1 commentBy Peter Ruddick , 18-Sep-2012
Last updated on 18-Sep-2012 at 10:55 GMT

The Association of Licensed Multiple Retailers (ALMR) has called the Government response to the Health Select Committee report on alcohol minimum pricing 'disappointing' with fears the policy will not significantly tackle the problems caused by low-cost supermarket alcohol.

The Department of Health yesterday published its official response to the Health Select Committee report into March's Alcohol Strategy .

The response revealed the Government would be consulting in the autumn on the possible per unit price for alcohol and would consider linking any price to the rate of inflation.

Goal posts

"The Government’s response is disappointing on two counts – not only does it promote minimum pricing as the primary solution to this problem but it also significantly moves the goal posts," Kate Nicholls, ALMR strategic affairs director, said.

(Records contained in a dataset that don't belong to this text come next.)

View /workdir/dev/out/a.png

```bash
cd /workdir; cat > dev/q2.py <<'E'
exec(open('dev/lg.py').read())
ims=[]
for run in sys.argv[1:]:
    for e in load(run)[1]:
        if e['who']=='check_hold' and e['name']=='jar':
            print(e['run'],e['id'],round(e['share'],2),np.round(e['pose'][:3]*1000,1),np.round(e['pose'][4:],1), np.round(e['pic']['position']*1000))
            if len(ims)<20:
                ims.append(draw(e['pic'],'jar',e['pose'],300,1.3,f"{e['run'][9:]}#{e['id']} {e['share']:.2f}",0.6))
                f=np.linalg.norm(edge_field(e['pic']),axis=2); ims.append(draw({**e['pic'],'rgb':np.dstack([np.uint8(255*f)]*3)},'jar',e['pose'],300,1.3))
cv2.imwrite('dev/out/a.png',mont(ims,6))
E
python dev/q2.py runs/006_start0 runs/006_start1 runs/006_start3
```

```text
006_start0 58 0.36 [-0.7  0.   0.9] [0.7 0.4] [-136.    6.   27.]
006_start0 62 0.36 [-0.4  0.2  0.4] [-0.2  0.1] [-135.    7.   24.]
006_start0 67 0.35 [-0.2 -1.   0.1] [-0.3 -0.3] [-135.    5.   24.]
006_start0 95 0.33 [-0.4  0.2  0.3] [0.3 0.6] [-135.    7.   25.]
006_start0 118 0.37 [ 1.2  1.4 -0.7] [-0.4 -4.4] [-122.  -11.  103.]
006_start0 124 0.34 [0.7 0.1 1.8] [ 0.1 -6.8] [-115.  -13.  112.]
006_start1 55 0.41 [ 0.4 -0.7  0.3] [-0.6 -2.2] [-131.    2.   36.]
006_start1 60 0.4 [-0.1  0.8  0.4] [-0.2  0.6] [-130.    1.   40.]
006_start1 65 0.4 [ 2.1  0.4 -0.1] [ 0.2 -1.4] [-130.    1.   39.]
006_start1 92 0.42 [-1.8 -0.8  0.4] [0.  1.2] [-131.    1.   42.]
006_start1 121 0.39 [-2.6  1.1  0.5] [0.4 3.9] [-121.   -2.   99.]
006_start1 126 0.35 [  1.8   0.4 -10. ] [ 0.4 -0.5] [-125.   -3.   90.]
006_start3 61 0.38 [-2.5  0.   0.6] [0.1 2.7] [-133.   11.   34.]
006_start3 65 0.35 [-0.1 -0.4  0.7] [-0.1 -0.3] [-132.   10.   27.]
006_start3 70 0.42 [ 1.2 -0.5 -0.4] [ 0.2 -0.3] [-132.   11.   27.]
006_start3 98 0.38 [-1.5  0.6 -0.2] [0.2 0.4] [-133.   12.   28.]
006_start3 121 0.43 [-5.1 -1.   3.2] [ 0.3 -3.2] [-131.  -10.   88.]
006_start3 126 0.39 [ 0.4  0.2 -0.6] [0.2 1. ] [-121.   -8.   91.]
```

"The suggestion that any minimum price may be subject to indexation prejudges the public consultation on pricing promised for the autumn and there is no doubt that this will significantly weaken retailer support for the measure. Although the Government has promoted this as a pub-friendly policy, the jury is still out for many within the trade and this will raise fears of greater Government control of pricing generally, not just problem pricing."

The ALMR said if the minimum price was not fixed the policy was also in danger of punishing the responsible majority of drinkers and of not effectively tackling supermarket selling.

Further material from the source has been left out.